I am using technology in my classes to support learning. Aren’t we all?
Faced with a pending one2one conversation with the boss, I wanted a way to sort my ideas and bring everything to one place.
Then I read a tweet this morning about wallwisher.com. A wall to organize my ideas and links was just the thing I was looking for! #etmooc
I’m not even sure the majority of my colleagues at my school have considered online learning as an option. And I am only beginning to wade into it, myself. There seems to be so much to learn, and it’s exciting to think that I get to choose what I can learn - and when - and how much! I feel like - if I could just get my students to approach their learning this way, they could be in control of their futures too.
I found this list interesting - I already use some of the items with my grade 8’s; some of them wouldn’t fit with what we are trying to do; some of them I use myself - though not yet with students; and some of them look like they will be worth checking out.
My animated introduction for #etmooc.
I am starting a new adventure in learning. I have joined the MOOC movement. (Is that what it is called - amovement?) MOOC stands for Massive Open Online Course. This one is all about Education technology.

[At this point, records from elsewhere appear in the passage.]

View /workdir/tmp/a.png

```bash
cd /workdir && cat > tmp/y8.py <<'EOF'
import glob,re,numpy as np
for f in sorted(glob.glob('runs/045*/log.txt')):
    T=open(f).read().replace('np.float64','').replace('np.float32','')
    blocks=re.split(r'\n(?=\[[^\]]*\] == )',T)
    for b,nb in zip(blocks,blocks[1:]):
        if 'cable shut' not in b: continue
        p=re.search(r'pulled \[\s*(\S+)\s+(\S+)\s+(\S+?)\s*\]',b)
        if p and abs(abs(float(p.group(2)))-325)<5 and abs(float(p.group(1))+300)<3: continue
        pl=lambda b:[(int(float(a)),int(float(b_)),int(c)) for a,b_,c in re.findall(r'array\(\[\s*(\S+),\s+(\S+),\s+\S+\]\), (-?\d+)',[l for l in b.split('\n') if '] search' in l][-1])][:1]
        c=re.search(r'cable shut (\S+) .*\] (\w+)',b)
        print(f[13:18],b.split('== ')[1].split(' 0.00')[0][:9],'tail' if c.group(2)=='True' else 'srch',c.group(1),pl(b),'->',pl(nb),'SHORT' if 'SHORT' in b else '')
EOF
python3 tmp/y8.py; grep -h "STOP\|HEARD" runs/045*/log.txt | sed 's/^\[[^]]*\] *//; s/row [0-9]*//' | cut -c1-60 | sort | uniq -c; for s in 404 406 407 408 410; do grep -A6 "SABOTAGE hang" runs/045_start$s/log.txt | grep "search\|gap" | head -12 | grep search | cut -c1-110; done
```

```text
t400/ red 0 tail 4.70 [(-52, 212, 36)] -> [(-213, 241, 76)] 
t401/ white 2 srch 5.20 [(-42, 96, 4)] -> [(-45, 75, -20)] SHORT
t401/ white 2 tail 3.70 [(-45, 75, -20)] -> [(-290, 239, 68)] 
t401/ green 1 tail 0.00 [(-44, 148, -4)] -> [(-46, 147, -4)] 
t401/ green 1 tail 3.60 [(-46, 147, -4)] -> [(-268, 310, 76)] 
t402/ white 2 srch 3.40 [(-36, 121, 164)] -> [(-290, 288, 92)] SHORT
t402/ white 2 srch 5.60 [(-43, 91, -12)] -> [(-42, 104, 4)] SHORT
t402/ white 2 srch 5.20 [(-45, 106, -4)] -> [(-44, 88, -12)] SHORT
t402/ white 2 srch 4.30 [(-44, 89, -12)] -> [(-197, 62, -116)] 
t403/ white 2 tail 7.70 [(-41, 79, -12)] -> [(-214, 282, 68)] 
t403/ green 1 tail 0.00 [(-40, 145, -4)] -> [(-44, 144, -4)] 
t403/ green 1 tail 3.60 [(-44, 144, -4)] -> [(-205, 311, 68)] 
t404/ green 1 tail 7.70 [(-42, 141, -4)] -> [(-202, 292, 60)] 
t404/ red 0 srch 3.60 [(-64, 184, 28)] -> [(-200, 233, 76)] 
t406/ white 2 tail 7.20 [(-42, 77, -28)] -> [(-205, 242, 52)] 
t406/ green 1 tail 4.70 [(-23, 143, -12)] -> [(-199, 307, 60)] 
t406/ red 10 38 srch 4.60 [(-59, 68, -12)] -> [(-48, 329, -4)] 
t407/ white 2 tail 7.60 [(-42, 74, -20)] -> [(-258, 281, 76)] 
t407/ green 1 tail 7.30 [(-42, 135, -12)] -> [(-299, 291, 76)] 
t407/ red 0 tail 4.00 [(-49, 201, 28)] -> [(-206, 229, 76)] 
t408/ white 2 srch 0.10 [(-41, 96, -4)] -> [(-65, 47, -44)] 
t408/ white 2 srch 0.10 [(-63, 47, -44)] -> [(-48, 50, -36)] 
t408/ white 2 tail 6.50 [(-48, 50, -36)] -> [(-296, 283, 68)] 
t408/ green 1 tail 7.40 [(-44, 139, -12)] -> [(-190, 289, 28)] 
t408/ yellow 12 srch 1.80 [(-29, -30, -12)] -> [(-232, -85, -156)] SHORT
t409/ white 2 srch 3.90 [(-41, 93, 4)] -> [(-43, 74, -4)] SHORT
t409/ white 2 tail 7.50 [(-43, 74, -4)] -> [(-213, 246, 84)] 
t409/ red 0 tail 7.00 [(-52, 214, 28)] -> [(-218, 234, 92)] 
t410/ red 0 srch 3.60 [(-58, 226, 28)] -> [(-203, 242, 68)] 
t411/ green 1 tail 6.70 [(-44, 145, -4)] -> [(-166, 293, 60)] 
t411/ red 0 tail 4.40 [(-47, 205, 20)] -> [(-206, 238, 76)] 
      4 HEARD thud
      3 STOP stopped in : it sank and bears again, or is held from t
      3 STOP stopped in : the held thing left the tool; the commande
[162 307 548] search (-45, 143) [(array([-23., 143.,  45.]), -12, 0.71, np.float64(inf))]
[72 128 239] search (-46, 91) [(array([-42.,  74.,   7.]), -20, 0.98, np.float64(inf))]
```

If you are a teacher, and you are interested, it is not too late to join. Find all the details you need at #etmooc on twitter or at etmooc.org.
I am excited because I haven’t been part of a course since I finished my Master’s degree nine years ago. I am excited because there are already hundreds of participants who have declared their intention to think about and discuss issues around edtech: connected learning, digital storytelling, digital literacy, digital citizenship, and the open movement.
It’s ten weeks. I hope it is as useful and thought-provoking as I think it’s going to be!
Just a week after some of the best professional development I’ve had since traveling to Hawaii for a summertime AP conference, I can’t help but be struck by the idea that PD days at school are so often boring, top-down, lecture-style affairs.
The edcamp model for professional development is so much more relevant, not least because it allows the participants to guide their own learning and participate in teaching others something new. And if we are going to talk about 21st century technologies and how important it is that we use them in our classes, perhaps we should begin to model our PD for ourselves on these “new” practices. I know firsthand that my students are much more engaged in their own learning when they have a say in what they learn, and an opportunity to share their knowledge. It seems like an easy assumption that teachers (people who chose a profession in which they share their knowledge) would appreciate the same opportunities.
Today I wished I was teaching my classes instead of sitting quietly in my desk while one or another of my colleagues talked about the next new thing we, as a staff, need to consider.
I guess I am happy to think that the students in my classes are more engaged than our teachers were at today’s PD, even if I do have a long way to go before my grade 8 language arts class is fully immersed in 21st century technologies. Today’s experience reminded me that I am at least on the right path.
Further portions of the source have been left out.